Entretenir les fossés pour réduire les conséquences des inondations sur les cultures
Le mauvais entretien des fossés a été parfois pointé du doigt pour expliquer les fortes inondations et une décrue trop lente dans certaines situations. Le point sur les pratiques à respecter avec l’exemple du département de l’Aisne.
Le mauvais entretien des fossés a été parfois pointé du doigt pour expliquer les fortes inondations et une décrue trop lente dans certaines situations. Le point sur les pratiques à respecter avec l’exemple du département de l’Aisne.
Les épisodes de fortes inondations de la campagne 2023-2024 ont mis en exergue la question de l’entretien des fossés (et de cours d’eau) qui bordent de nombreuses parcelles agricoles selon les territoires. Le rôle des fossés est de drainer les parcelles et de réduire les risques d’inondation. Leur entretien est de la responsabilité des propriétaires du terrain.
Le département de l’Aisne fait partie des départements concernés par les crues. « Avant les épisodes de 2023-2024, nous avons déjà connu en 2021 des pluies importantes en juillet qui ont causé des inondations dans le nord de la France et dans notre département avec plus de 1 000 hectares touchés par des crues, se souvient Hubert Compère, agriculteur à l’époque à Mesbrecourt-Richecourt (1). Il y a eu des pertes importantes sur les cultures, notamment en pommes de terre et betteraves. » Ces inondations en plein été ont été une surprise pour tout le monde. Un mauvais fonctionnement des fossés avait déjà été mis en évidence.

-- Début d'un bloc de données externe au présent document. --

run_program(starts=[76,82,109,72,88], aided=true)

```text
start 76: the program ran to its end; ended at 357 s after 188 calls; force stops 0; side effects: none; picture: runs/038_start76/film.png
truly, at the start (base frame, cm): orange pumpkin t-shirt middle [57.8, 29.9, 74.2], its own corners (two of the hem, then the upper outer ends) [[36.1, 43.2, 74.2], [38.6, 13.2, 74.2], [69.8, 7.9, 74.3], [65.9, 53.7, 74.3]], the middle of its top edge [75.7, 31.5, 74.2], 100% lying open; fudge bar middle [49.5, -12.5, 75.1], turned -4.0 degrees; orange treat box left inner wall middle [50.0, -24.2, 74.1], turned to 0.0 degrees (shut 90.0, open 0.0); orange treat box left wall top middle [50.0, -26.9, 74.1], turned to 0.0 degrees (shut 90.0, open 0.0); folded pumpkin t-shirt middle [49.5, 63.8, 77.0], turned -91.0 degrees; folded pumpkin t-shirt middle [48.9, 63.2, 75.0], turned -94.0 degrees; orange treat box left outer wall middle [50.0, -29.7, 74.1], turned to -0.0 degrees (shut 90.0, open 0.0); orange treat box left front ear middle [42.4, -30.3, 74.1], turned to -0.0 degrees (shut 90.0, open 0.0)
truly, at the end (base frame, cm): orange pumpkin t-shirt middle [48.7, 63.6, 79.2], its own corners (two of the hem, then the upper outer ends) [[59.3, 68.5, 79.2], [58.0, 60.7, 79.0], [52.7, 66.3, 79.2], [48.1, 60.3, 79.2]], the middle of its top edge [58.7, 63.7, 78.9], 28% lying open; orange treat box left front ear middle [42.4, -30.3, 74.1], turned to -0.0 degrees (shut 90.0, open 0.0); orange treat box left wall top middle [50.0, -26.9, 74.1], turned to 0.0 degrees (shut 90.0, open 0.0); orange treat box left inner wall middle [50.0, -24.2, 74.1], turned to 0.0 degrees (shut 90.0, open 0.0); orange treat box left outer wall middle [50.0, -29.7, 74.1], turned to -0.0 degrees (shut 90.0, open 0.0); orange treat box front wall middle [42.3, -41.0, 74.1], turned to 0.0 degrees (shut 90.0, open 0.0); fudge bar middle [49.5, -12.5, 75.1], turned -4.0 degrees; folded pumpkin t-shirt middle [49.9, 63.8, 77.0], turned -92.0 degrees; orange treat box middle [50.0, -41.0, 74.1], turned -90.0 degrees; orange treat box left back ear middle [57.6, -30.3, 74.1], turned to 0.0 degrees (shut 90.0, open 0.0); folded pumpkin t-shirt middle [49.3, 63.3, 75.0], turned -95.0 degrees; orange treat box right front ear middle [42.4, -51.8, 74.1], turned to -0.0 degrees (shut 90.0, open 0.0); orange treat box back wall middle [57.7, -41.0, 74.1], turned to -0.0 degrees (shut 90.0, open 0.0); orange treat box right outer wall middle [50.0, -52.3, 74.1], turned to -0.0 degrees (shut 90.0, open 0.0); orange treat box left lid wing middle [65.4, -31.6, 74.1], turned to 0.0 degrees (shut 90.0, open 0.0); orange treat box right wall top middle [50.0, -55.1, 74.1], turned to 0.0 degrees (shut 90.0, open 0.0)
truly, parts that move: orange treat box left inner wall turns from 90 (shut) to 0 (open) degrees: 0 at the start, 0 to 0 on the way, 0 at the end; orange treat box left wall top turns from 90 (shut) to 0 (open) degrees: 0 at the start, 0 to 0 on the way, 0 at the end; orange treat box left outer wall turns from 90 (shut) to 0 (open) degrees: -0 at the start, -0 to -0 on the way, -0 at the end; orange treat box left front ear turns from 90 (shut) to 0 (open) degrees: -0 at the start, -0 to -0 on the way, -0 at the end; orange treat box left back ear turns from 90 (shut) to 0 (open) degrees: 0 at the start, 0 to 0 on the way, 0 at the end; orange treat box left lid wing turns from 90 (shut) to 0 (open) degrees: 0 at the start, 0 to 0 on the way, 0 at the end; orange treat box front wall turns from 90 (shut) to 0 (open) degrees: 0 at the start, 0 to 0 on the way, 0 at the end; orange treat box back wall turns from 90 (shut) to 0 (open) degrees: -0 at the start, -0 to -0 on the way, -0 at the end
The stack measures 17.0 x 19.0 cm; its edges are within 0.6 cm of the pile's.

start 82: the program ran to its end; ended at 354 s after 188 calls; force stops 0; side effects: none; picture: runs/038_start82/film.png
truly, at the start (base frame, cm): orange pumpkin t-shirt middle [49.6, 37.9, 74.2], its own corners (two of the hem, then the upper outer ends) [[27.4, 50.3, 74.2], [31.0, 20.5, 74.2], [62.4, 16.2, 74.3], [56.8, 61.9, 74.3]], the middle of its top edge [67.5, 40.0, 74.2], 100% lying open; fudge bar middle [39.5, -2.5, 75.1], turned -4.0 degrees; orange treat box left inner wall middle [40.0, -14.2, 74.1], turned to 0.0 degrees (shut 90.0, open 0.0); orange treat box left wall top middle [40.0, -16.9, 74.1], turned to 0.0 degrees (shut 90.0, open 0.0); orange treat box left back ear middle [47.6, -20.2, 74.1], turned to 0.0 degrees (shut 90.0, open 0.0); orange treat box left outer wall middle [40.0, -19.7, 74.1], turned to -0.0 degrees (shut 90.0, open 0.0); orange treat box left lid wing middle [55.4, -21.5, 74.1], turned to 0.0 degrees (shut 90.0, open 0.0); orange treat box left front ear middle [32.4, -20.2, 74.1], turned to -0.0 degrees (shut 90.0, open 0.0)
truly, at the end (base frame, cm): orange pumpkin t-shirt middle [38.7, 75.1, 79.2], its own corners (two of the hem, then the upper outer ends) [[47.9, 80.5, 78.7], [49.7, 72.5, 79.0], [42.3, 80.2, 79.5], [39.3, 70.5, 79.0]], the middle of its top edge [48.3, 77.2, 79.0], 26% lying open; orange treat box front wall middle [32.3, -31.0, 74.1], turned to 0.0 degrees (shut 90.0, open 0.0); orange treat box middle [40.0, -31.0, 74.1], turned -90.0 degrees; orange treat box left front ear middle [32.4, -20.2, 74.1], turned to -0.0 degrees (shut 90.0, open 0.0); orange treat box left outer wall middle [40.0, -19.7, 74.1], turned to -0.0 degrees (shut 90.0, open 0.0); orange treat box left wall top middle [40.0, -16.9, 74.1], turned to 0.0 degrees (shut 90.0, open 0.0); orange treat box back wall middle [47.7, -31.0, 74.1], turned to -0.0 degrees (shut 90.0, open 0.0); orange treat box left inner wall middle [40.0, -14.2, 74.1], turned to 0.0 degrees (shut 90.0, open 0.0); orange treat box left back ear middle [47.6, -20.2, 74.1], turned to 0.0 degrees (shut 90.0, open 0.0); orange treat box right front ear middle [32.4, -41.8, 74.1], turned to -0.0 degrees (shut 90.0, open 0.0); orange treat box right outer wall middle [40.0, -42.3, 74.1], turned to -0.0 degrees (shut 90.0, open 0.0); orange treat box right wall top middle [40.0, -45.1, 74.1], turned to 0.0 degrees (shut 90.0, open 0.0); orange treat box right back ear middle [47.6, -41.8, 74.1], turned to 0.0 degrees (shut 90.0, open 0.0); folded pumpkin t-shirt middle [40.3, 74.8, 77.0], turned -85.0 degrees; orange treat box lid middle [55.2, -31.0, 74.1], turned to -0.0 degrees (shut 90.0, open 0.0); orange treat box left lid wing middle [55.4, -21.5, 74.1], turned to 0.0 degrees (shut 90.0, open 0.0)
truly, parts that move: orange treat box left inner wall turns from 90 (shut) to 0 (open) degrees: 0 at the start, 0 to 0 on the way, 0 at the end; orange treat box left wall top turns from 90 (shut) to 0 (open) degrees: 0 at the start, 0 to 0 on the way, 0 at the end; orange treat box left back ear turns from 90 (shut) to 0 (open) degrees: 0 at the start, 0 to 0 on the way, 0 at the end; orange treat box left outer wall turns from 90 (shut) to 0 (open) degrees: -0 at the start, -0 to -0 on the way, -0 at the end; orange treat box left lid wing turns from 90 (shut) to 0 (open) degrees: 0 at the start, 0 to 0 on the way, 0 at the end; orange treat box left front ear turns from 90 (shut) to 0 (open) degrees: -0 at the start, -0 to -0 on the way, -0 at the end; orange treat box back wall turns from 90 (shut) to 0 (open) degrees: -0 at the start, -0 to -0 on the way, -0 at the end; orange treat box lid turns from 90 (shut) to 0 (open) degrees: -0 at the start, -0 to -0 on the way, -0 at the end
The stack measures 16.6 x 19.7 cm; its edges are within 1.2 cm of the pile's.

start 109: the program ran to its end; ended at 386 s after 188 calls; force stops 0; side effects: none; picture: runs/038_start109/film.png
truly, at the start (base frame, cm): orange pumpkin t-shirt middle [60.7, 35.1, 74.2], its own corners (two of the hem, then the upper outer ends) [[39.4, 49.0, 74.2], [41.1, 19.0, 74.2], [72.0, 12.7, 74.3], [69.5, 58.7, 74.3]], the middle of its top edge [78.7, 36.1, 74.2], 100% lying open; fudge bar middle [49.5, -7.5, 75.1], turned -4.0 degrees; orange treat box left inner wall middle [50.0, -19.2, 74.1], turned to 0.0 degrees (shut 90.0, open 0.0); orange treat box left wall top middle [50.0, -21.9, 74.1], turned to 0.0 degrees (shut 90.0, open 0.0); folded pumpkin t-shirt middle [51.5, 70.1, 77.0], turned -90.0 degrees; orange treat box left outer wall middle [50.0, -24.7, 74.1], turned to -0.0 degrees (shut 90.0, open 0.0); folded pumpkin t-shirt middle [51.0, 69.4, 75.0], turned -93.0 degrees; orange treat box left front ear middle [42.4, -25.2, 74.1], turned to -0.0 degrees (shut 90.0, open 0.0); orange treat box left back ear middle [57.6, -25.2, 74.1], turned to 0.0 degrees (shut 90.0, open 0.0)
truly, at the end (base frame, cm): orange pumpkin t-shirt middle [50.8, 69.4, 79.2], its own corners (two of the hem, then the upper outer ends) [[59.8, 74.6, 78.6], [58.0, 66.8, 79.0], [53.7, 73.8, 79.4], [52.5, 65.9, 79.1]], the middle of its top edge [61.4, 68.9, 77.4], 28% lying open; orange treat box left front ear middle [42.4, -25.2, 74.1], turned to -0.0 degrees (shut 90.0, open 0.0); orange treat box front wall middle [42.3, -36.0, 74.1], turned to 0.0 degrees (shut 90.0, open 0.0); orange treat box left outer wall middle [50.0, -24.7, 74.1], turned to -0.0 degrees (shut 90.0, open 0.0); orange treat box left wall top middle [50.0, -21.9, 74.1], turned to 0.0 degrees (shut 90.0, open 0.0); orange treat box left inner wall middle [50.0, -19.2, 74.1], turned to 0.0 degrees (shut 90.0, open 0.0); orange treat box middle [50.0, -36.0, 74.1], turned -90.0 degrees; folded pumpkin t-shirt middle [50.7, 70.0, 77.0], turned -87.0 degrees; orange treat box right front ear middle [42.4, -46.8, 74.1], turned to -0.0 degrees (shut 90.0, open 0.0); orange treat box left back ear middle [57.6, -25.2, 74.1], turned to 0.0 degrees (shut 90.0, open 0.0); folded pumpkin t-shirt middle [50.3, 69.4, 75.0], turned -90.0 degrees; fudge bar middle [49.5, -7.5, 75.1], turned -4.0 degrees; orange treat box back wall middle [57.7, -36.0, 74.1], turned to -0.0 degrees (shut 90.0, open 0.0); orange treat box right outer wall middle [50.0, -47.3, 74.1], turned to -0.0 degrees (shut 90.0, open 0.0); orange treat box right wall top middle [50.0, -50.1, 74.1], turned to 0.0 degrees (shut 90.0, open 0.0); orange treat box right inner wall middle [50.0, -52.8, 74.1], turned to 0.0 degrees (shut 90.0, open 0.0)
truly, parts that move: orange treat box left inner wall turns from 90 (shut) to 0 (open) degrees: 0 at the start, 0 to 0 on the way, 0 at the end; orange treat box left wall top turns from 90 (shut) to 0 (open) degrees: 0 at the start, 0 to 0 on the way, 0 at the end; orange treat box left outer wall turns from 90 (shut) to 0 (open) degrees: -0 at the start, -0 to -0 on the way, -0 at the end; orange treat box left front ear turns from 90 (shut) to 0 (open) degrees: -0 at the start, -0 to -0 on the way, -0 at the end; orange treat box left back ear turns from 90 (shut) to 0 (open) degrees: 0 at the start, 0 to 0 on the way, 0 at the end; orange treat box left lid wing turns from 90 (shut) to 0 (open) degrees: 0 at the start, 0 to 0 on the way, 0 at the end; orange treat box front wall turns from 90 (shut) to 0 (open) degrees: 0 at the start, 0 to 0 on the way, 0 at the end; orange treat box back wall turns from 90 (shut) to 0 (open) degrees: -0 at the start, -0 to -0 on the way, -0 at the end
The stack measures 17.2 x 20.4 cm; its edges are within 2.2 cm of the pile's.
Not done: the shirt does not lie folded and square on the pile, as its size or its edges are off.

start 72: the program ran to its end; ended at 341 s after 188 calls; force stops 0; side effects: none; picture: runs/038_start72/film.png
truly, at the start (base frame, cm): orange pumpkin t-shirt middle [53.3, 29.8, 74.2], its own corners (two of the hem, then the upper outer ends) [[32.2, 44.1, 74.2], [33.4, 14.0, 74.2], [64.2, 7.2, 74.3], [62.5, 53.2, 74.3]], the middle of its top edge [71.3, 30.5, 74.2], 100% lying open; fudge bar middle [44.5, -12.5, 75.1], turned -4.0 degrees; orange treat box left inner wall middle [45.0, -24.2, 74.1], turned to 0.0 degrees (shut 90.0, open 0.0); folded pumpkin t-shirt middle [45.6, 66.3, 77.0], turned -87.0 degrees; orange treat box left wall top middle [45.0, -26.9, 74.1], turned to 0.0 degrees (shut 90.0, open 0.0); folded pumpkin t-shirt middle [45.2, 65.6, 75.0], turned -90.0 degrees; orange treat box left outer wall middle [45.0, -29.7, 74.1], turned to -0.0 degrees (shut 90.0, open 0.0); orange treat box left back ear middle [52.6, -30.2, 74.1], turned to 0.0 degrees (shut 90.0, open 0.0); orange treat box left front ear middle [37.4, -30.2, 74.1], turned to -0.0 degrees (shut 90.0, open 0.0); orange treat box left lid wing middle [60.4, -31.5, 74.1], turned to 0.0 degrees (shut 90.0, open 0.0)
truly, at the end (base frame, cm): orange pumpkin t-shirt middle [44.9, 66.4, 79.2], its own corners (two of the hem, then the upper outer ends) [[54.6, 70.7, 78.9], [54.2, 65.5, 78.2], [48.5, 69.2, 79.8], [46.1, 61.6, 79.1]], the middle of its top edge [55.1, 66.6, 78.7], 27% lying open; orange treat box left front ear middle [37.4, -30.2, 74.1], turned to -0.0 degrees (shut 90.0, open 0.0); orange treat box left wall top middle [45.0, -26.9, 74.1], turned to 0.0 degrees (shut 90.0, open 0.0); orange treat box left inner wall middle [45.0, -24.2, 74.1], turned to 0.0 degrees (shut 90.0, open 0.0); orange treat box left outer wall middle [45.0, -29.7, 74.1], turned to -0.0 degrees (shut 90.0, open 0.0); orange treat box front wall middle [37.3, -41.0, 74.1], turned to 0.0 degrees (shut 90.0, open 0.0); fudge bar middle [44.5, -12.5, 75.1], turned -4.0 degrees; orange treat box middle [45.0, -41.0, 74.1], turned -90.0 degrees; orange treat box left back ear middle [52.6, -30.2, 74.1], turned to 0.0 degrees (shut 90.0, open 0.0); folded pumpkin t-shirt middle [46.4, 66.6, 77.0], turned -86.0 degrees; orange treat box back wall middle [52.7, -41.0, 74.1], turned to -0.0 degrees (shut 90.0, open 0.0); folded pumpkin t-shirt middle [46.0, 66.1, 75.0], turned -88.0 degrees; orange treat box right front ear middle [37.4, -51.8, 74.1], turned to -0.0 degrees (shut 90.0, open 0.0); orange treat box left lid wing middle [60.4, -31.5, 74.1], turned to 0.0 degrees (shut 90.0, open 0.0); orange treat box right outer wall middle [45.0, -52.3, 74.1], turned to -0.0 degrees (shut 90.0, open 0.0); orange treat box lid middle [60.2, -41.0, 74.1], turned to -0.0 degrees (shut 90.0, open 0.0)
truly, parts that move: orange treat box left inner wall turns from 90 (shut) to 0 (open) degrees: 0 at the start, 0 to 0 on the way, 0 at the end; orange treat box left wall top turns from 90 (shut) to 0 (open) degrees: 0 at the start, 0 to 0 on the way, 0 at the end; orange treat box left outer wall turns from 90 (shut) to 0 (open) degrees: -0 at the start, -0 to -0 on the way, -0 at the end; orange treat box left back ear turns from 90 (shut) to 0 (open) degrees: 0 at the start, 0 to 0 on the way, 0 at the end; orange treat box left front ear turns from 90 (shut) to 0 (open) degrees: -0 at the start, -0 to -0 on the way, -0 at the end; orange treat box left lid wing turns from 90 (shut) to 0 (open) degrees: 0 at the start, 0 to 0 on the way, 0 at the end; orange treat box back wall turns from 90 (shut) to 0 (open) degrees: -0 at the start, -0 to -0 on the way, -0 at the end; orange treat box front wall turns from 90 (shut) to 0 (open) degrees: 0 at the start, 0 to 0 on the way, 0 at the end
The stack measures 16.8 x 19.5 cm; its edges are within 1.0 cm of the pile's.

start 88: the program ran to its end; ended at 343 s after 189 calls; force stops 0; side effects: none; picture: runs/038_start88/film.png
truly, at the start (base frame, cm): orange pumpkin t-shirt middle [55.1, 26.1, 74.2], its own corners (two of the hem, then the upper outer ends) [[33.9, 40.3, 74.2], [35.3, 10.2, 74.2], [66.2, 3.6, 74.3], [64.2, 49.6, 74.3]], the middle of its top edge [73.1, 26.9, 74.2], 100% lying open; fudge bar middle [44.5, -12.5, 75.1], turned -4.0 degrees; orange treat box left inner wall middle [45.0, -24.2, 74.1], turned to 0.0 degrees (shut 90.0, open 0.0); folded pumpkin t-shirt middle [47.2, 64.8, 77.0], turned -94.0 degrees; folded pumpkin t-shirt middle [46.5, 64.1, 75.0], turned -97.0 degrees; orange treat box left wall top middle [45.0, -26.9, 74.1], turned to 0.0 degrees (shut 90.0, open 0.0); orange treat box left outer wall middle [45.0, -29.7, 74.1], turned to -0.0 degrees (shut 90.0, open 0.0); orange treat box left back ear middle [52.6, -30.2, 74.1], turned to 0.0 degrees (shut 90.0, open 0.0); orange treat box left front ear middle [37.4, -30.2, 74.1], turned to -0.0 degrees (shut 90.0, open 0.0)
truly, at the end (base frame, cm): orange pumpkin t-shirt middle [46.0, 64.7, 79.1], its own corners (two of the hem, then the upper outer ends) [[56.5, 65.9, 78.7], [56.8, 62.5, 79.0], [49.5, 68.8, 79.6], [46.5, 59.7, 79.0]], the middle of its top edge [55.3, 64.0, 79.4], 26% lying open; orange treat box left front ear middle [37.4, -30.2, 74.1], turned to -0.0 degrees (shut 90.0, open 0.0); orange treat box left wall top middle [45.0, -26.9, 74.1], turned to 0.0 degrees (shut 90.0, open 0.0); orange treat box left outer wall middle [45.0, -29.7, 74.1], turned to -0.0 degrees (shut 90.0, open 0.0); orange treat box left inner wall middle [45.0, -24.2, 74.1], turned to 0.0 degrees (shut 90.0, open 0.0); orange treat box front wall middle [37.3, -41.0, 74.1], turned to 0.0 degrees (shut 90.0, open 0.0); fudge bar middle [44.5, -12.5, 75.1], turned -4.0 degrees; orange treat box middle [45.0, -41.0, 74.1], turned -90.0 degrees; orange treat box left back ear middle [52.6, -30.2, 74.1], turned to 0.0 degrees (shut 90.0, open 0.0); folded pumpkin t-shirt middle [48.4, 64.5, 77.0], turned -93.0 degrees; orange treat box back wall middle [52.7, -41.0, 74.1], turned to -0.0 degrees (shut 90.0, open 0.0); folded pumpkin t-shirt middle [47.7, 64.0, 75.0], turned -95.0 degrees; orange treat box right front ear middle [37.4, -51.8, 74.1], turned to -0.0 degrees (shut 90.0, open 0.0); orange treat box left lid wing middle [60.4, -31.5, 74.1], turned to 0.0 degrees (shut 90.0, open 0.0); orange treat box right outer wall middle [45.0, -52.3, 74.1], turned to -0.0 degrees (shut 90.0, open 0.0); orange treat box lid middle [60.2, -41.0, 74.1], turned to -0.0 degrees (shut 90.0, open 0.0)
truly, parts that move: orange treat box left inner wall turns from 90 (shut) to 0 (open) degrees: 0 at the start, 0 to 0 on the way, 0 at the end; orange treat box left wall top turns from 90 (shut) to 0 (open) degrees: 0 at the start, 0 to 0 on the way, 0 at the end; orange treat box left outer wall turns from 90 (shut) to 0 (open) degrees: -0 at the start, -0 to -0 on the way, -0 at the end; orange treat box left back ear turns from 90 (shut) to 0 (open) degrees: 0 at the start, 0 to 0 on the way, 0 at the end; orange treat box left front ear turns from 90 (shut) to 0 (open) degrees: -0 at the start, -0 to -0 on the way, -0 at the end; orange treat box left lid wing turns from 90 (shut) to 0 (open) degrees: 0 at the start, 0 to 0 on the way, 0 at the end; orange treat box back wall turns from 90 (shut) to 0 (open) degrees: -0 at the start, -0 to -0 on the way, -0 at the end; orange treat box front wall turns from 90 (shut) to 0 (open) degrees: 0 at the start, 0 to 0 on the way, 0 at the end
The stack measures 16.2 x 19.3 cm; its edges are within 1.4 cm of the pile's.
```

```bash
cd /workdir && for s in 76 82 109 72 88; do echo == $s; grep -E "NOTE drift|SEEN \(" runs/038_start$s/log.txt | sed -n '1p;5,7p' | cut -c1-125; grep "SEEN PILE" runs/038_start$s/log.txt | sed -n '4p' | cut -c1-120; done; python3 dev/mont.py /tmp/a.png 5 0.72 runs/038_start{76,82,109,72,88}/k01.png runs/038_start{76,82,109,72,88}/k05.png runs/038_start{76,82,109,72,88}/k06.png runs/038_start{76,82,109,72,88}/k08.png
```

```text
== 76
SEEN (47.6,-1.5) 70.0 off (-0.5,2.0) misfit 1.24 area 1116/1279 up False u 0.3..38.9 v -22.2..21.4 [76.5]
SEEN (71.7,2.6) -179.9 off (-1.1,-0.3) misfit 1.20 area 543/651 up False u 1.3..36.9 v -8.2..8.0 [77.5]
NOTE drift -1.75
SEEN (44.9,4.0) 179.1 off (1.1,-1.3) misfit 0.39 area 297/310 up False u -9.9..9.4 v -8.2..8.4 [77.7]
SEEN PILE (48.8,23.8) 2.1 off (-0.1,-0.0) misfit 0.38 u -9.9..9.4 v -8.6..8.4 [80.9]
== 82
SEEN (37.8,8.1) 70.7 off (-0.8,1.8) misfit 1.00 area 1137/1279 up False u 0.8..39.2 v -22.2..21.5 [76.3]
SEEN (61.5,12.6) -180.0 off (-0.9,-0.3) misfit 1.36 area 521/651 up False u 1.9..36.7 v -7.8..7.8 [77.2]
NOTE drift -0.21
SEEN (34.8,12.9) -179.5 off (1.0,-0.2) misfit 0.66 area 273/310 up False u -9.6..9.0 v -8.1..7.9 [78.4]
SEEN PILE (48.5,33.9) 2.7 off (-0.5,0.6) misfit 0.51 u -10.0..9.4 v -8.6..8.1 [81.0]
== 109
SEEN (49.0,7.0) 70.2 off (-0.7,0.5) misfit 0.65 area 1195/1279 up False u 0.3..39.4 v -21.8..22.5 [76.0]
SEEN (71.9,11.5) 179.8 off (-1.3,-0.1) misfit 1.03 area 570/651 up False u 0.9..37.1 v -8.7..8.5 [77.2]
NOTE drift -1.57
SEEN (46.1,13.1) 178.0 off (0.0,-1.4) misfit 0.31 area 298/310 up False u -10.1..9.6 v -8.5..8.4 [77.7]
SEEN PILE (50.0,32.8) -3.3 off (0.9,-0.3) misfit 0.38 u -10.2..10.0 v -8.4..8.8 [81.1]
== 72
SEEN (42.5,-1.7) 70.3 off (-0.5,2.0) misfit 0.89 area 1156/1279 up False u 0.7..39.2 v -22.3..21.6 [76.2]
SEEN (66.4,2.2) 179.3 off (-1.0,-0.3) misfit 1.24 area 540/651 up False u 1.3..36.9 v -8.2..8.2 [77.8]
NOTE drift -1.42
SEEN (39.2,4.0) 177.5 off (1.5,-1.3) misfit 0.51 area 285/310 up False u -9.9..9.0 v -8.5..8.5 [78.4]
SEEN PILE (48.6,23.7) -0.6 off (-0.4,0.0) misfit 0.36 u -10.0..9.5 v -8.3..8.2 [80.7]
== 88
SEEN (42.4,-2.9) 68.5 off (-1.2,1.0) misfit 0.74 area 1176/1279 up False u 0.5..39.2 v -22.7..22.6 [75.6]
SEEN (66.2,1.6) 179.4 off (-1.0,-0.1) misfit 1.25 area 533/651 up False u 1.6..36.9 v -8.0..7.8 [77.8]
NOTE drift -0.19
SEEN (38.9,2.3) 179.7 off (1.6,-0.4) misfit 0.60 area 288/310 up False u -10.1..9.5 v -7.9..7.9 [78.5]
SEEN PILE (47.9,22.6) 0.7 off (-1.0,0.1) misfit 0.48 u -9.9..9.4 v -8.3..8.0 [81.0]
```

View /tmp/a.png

Également président de syndicat de rivière, Hubert Compère a pu constater le manque d’entretien des fossés : « Autrefois, nous pouvions utiliser des désherbants pour nettoyer les abords des fossés. C’est dorénavant interdit pour préserver l’environnement et la qualité de l’eau. » De même, le brûlage (écobuage) n’est plus autorisé. Toutes ces pratiques facilitaient l’entretien des fossés. La peur de l’administration pèse également sur le défaut d’entretien des fossés. Des situations sont rapportées où des agriculteurs ont été condamnés pour pratiques illégales en engageant des travaux sur des fossés alors qu’ils n’avaient pas conscience de mal agir. D’un autre côté, si un propriétaire n’intervient pas, il ne s’expose pas à des pénalités, mais il n’est pas exclu, à terme, qu’une commune se retourne contre lui si elle juge qu’une crue serait due en partie au non-entretien d’un fossé.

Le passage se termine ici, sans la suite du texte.